2 - Compete em especial à comissão instaladora:
a) Preparar as questões formais de transição, estabelecendo acordos com a cooperativa Escola Portuguesa de Maputo - Cooperativa de Ensino, C. R. L., e outras entidades;
b) Preparar e propor o orçamento à aprovação do conselho de patronos;
c) Elaborar os regulamentos e normativos necessários e adoptar os procedimentos administrativos que se mostrem convenientes;
d) Propor a colocação e transferência de professores e outro pessoal ao serviço da escola da cooperativa Escola Portuguesa de Maputo - Cooperativa de Ensino, C. R. L., para a Escola e o eventual destacamento de docentes de Portugal, bem como proceder à contratação de pessoal local;
e) Acompanhar os processos de transferência dos alunos;
f) Organizar acções de divulgação da Escola em Moçambique;
g) Preparar e acompanhar a instalação do regime de gestão definitivo;
h) Acompanhar a recepção das instalações e equipamento da Escola e transferência do património que transite da cooperativa Escola Portuguesa de Maputo - Cooperativa de Ensino, C. R. L.;
i) Preparar o lançamento dos anos lectivos de 1999-2000 e seguinte.
3 - A comissão instaladora pode delegar em qualquer dos seus membros o exercício dos seus poderes ou a prática de actos da sua competência.
Artigo 21.ºRevogado

Competências do presidente da comissão instaladora

1 -Compete ao presidente da comissão instaladora:
a)Cumprir e fazer cumprir as deliberações da comissão instaladora;
b)Representar a Escola perante quaisquer entidades públicas ou privadas, em Portugal ou em Moçambique;
c)Exercer o poder hierárquico, designadamente em matéria disciplinar, em relação ao pessoal docente e não docente;
d)Exercer o poder disciplinar em relação aos alunos;
e)Proceder à avaliação do pessoal docente e não docente;
f)Convocar e dirigir as reuniões da comissão instaladora.
2 -O presidente pode delegar em qualquer dos vogais da comissão instaladora a competência para a prática de actos previstos no número anterior, com excepção dos previstos nas alíneas a), b) e f).
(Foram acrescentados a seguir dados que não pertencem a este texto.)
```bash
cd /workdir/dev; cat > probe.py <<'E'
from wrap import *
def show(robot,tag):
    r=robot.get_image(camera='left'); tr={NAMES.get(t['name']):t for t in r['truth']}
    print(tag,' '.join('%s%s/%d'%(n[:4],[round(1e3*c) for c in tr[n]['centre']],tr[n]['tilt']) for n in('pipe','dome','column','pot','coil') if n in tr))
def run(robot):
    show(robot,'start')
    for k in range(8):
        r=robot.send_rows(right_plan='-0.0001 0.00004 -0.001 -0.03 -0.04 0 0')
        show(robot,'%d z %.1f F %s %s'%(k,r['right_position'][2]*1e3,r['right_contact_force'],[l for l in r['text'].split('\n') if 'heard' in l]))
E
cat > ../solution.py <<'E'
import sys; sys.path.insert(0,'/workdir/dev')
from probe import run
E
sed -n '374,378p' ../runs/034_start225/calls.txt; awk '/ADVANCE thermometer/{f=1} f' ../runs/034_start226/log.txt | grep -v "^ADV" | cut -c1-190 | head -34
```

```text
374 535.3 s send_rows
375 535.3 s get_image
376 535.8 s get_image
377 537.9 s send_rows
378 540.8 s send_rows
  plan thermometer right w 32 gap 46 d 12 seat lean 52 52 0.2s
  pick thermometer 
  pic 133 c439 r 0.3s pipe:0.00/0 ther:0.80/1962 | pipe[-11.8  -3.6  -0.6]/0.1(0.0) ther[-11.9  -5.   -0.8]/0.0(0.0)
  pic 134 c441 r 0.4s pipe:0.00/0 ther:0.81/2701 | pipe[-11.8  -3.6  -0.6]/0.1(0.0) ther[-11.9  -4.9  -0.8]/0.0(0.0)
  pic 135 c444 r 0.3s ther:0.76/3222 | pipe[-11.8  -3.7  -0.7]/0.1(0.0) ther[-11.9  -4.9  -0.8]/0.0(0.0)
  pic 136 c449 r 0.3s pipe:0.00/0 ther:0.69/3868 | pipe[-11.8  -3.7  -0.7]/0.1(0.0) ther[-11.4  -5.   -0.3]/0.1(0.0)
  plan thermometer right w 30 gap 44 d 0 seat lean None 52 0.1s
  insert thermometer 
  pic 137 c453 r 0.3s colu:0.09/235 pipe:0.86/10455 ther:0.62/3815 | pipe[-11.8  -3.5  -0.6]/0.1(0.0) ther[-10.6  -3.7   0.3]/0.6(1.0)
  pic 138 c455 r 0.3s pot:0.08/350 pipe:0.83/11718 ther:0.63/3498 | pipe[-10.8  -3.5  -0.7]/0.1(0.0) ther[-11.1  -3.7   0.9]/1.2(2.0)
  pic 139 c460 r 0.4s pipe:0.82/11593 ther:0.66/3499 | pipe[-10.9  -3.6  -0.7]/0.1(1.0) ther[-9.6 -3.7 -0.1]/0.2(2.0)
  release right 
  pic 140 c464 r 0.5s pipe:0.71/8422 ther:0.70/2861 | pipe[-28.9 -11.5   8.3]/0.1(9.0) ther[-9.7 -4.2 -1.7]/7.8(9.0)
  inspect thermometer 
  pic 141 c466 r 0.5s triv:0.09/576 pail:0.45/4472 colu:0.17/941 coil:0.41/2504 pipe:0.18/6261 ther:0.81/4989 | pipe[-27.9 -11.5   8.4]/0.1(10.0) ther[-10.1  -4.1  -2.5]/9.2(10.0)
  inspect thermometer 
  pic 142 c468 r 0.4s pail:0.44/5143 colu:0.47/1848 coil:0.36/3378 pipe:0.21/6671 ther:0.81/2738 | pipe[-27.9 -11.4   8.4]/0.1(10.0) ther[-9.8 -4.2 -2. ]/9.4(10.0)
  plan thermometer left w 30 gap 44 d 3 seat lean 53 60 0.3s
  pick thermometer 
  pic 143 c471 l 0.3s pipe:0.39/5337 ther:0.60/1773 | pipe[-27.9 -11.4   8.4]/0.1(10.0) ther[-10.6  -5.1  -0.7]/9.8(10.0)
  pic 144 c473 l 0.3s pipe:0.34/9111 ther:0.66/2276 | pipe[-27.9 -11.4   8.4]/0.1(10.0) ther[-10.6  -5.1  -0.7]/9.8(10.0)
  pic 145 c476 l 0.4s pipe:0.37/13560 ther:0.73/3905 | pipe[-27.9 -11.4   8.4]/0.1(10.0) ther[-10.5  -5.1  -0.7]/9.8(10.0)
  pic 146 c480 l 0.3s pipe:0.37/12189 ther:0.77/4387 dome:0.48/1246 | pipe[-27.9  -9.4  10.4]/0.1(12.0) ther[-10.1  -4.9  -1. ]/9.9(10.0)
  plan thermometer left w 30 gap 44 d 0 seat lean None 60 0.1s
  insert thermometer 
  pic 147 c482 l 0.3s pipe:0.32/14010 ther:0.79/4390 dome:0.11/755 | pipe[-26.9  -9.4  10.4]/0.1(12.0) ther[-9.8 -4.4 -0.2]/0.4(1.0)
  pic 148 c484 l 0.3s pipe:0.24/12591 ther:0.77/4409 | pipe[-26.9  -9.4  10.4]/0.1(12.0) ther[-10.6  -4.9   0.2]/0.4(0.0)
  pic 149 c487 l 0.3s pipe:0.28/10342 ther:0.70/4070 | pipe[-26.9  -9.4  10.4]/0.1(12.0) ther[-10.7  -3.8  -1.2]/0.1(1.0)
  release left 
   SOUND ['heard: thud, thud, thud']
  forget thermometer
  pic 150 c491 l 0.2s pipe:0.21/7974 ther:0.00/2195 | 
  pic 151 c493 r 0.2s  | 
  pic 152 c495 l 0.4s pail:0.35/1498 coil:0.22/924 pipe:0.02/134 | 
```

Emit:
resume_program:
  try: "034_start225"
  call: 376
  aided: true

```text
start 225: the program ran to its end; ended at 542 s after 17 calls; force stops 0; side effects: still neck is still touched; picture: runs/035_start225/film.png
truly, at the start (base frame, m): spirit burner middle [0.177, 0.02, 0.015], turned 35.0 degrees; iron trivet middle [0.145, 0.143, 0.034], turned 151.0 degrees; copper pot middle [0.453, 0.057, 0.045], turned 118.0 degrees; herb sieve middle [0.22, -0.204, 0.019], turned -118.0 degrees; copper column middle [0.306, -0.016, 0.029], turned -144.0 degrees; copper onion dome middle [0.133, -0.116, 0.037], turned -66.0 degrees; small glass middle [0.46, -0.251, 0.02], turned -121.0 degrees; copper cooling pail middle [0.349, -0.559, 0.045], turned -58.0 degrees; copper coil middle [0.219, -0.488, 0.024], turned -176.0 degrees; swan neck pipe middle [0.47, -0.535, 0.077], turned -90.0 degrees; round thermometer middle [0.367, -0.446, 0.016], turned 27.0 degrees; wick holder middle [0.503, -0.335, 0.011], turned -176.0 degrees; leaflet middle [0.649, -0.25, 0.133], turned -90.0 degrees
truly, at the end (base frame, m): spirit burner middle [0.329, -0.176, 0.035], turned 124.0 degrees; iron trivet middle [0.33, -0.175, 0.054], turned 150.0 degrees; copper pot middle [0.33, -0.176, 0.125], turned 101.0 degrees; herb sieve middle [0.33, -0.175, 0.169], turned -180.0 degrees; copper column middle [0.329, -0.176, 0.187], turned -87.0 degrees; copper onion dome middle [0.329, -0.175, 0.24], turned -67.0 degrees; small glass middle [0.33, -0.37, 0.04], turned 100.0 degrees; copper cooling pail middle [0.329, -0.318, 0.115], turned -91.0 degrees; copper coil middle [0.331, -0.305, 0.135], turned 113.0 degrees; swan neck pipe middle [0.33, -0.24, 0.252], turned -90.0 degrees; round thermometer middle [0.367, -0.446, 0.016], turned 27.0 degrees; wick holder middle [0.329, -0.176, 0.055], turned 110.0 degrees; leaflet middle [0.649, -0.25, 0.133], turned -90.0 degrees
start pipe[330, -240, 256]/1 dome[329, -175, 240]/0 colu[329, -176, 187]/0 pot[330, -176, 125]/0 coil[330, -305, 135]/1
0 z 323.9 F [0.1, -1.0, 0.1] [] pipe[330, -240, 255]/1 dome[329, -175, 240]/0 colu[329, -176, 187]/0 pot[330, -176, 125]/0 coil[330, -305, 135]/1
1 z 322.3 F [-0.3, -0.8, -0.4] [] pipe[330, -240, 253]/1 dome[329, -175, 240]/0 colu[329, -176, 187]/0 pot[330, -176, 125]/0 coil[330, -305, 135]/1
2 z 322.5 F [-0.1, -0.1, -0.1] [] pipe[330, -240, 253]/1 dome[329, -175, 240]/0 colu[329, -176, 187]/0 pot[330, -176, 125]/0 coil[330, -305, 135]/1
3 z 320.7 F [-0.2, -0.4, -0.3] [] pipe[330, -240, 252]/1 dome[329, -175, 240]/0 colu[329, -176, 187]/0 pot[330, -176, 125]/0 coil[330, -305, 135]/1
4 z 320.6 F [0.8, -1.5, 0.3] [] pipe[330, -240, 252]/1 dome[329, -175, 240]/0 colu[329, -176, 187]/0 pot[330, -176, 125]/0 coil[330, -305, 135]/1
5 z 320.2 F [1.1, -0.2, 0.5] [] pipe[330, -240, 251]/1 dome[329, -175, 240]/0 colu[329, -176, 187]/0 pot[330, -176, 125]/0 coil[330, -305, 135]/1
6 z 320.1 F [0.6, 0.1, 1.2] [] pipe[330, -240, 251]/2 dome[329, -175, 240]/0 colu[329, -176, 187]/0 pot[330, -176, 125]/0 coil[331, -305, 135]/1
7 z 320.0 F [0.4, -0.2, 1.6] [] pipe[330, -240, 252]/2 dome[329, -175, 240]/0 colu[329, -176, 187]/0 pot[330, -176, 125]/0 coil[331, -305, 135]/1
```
Capítulo VI - Disposições finais

Avaliação

1 - É aplicável à Escola o sistema de avaliação da educação e do ensino não superior constante da Lei n.º 31/2002, de 20 de Dezembro.
2 - É aplicável ao pessoal docente em exercício de funções na Escola o regime de avaliação de desempenho constante do Estatuto da Carreira Docente e dos Decretos Regulamentares n.os 2/2008, de 10 de Janeiro, e 11/2008, de 23 de Maio.
3 - As adaptações que se mostrem necessárias efectuar ao regime previsto no número anterior em função da especificidade da Escola são aprovadas por decreto regulamentar.

Propinas e outros valores

O montante do valor das propinas, bem como dos serviços prestados, é aprovado pelo membro do Governo que tenha a responsabilidade pelas escolas portuguesas no estrangeiro, sob proposta da direcção.